The previous version of this answer was incorrect. It has generously been accepted by Nate Eldredge on the ground that "it definitely contains the right idea". This previous version has better remain forgotten forever. The reader should consult Nate's answer, which is correct and complete. I'll just try here to spell out the underlying linear algebra lemma (which is trivial, but which I failed to see).

UNDERLYING LEMMA. Let $U,V,W$ vector spaces over some field $K$, and $\alpha:U\otimes V\to W$ a linear map. Assume that for each nonzero vector $u_0$ in $U$ there are linear maps $\beta:W\to V$ and $\gamma:U\to K$ such that $\gamma(u_0)\not=0$ and $$\beta(\alpha(u\otimes v))=\gamma(u)v\ \forall\ u,v.$$ Then $\alpha$ is injective.

The proof can be very easily extracted from Nate's answer. Here is the most standard application:

APPLICATION. Let $U,V,W$ be respectively the spaces of $K$-valued functions on the sets $X,Y,X\times Y$, and $\beta,\gamma$ are given by $(\beta(w))(y)=w(x_0,y)$, $\gamma(u)=u(x_0)$ where $x_0$ is chosen so that $u_0(x_0)\not=0$.

EDIT. Here is a mild generalization.

Let $X$ be a measure space, let $\mathcal V(X)$ be the vector space of all measurable complex valued functions on $X$, let $\mathcal N$ be the subspace of functions vanishing almost everywhere, and let $V(X)$ be the quotient. [Is there a standard notation for these spaces?]

Let $Y$ be another measure space. The bilinear map from $\mathcal V(X)\times\mathcal V(Y)$ to $\mathcal V(X\times Y)$ sending $(f,g)$ to $(x,y)\mapsto f(x)g(y)$ induces a linear map $\Phi$ from $V(X)\otimes V(Y)$ to $V(X\times Y)$.

THEOREM. Assume $X$ and $Y$ are $\sigma$-finite. Then $\Phi$ is injective.

This slightly more general than the statement proved in Nate's answer because no integrability assumptions are made on the functions.

LEMMA. Let $f_i,\dots,f_n$ be in $\mathcal V(X)$, and $S\subset X^n$ the set of $x\in X^n$ such that $\det(f_i(x_j))\not=0$. Then the $f_i$ are linearly independent in $V(X)$ if and only if the measure of $S$ is positive.

Denote by $|A|$ the measure of $A$, and by $S_g$ the support of the function $g$, that is the set of points where it is nonzero.
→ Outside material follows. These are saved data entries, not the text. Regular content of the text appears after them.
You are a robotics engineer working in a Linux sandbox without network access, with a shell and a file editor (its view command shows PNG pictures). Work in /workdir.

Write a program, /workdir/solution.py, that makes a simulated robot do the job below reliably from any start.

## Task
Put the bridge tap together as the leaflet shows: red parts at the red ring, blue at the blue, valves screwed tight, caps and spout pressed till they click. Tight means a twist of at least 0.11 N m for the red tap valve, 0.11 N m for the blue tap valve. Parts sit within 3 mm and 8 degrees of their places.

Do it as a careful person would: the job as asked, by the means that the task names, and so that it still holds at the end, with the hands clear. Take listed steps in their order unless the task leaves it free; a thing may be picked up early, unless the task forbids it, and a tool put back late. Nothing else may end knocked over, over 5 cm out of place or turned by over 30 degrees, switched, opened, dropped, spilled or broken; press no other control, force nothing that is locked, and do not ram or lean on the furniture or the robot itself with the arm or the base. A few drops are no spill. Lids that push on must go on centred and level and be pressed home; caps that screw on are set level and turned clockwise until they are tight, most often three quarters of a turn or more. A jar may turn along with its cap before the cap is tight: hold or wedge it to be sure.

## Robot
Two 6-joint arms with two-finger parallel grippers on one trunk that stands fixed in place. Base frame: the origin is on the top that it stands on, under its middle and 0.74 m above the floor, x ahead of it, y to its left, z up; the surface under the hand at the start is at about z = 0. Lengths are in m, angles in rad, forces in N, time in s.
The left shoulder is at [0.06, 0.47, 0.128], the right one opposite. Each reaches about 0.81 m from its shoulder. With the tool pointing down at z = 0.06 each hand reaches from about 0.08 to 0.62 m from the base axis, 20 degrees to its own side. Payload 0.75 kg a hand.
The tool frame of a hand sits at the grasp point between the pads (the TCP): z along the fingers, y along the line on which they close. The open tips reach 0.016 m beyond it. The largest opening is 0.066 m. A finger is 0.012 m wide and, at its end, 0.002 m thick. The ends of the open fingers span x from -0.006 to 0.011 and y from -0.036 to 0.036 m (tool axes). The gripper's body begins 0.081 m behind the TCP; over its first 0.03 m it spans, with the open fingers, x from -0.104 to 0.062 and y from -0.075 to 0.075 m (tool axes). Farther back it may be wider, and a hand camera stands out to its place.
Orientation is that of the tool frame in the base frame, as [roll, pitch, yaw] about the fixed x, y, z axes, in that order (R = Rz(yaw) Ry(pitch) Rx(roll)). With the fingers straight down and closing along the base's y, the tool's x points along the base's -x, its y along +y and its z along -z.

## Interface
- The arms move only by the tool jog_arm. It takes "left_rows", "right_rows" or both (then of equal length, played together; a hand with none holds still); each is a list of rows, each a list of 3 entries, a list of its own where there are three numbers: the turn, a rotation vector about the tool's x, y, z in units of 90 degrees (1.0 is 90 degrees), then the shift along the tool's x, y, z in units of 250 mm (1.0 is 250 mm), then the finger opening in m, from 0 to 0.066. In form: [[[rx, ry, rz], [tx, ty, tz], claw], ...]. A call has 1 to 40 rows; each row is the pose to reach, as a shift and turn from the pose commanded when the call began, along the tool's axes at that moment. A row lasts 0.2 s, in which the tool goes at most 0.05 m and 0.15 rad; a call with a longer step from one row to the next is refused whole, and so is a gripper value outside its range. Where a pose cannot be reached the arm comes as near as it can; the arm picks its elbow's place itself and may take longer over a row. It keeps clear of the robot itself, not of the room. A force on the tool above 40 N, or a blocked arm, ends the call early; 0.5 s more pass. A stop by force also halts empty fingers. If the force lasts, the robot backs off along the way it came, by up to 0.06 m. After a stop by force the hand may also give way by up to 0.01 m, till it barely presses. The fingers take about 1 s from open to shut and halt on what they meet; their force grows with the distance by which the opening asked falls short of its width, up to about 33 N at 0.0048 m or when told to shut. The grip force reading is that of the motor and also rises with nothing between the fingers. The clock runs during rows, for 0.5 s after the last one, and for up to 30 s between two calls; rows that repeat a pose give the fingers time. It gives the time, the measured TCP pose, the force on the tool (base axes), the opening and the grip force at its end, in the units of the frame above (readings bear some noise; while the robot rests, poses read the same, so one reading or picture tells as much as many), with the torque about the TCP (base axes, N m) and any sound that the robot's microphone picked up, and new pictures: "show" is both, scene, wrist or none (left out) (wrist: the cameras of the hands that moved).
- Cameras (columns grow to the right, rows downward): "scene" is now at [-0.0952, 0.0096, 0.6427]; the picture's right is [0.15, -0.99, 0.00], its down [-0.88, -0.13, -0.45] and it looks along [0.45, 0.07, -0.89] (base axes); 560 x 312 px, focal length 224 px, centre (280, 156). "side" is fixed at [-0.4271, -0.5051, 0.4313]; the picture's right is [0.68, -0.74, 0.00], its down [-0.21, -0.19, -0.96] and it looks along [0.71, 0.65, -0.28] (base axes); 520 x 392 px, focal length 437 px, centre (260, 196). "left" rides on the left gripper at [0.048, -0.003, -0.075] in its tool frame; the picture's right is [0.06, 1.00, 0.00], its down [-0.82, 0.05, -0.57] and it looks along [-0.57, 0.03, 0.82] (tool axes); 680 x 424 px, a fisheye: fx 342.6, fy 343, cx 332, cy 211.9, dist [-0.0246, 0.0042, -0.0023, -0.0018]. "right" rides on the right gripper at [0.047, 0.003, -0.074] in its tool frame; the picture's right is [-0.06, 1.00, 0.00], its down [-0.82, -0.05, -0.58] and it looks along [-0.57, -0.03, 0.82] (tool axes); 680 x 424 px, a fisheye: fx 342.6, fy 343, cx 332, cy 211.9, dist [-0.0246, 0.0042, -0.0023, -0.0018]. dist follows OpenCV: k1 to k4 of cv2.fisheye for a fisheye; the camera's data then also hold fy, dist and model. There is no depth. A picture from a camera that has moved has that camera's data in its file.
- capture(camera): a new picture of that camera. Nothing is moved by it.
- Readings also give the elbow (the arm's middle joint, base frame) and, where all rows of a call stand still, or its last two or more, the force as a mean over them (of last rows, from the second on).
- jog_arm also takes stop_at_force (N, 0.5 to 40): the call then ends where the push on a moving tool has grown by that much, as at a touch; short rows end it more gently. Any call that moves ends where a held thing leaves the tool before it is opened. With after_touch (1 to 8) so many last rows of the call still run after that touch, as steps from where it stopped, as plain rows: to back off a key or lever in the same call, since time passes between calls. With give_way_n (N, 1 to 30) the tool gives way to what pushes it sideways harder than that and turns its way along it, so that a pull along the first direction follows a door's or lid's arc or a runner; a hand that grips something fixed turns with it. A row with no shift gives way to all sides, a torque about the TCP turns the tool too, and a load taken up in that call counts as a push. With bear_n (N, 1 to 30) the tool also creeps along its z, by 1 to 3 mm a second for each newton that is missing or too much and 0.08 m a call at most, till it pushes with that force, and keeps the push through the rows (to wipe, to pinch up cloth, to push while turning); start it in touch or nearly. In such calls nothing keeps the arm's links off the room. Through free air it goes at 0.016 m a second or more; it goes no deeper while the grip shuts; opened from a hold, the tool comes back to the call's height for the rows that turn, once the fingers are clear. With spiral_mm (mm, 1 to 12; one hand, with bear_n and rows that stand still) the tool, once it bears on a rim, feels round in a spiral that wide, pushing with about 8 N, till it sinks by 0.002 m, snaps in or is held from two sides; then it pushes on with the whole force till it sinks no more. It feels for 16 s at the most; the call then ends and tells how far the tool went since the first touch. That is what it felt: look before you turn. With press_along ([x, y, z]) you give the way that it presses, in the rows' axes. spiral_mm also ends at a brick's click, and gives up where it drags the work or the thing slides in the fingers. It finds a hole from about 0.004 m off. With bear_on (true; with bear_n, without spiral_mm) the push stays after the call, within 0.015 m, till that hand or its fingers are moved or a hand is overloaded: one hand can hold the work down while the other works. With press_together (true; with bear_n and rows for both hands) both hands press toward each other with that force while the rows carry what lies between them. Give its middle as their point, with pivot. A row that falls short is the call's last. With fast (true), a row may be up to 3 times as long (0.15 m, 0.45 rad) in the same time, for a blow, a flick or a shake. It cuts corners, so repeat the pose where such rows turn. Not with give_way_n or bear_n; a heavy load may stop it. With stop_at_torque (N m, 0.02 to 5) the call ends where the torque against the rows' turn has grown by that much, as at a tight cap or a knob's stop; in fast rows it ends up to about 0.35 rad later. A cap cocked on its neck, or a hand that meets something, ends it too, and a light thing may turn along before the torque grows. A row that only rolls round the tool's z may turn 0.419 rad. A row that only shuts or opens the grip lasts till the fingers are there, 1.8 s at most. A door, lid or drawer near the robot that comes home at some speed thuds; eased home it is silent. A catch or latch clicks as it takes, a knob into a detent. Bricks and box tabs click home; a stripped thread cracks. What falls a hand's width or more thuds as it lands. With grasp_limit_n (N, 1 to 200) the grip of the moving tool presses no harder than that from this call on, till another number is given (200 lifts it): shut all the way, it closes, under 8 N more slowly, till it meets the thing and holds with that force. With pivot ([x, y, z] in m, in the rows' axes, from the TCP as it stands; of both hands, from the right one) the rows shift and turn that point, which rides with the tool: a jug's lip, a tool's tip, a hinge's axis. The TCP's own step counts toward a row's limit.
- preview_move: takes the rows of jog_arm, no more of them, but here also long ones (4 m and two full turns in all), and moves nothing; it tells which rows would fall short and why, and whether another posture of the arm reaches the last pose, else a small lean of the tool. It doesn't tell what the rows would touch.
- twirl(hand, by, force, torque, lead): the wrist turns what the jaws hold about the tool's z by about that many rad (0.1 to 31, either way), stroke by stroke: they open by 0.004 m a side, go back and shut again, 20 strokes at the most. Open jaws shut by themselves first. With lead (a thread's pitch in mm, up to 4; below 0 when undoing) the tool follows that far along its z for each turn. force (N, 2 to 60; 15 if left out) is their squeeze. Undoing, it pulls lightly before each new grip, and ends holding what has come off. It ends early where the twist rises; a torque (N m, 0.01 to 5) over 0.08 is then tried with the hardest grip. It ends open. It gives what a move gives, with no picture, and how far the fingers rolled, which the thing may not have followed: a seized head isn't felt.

Put $d(x):=\det(f_i(x_j))$ for $x\in X^n$. The above set $S$ is now $S_d$.

To prove the if part of the lemma, assume the $f_i$ are linearly dependent in $V(X)$ and check $|S_d|=0$ as follows. Let $\lambda$ be a nonzero vector of $\mathbb C^n$ such that $g:=\sum \lambda_i f_i$ satisfies $|S_g|=0$. Denote again by $\lambda$ the 1 by $n$ matrix formed by the $\lambda_i$, and by $A(x)$ the matrix $(f_i(x_j))$. For $x$ in $(S_g^c)^n$, where the superscript c mean "complement", we have $\lambda A(x)=0$. Multiplying on the right by the adjugate of $A(x)$ we get $d(x)=0$. This shows that $S_d$ is contained in the measure zero subset $((S_g^c)^n)^c$ of $X^n$.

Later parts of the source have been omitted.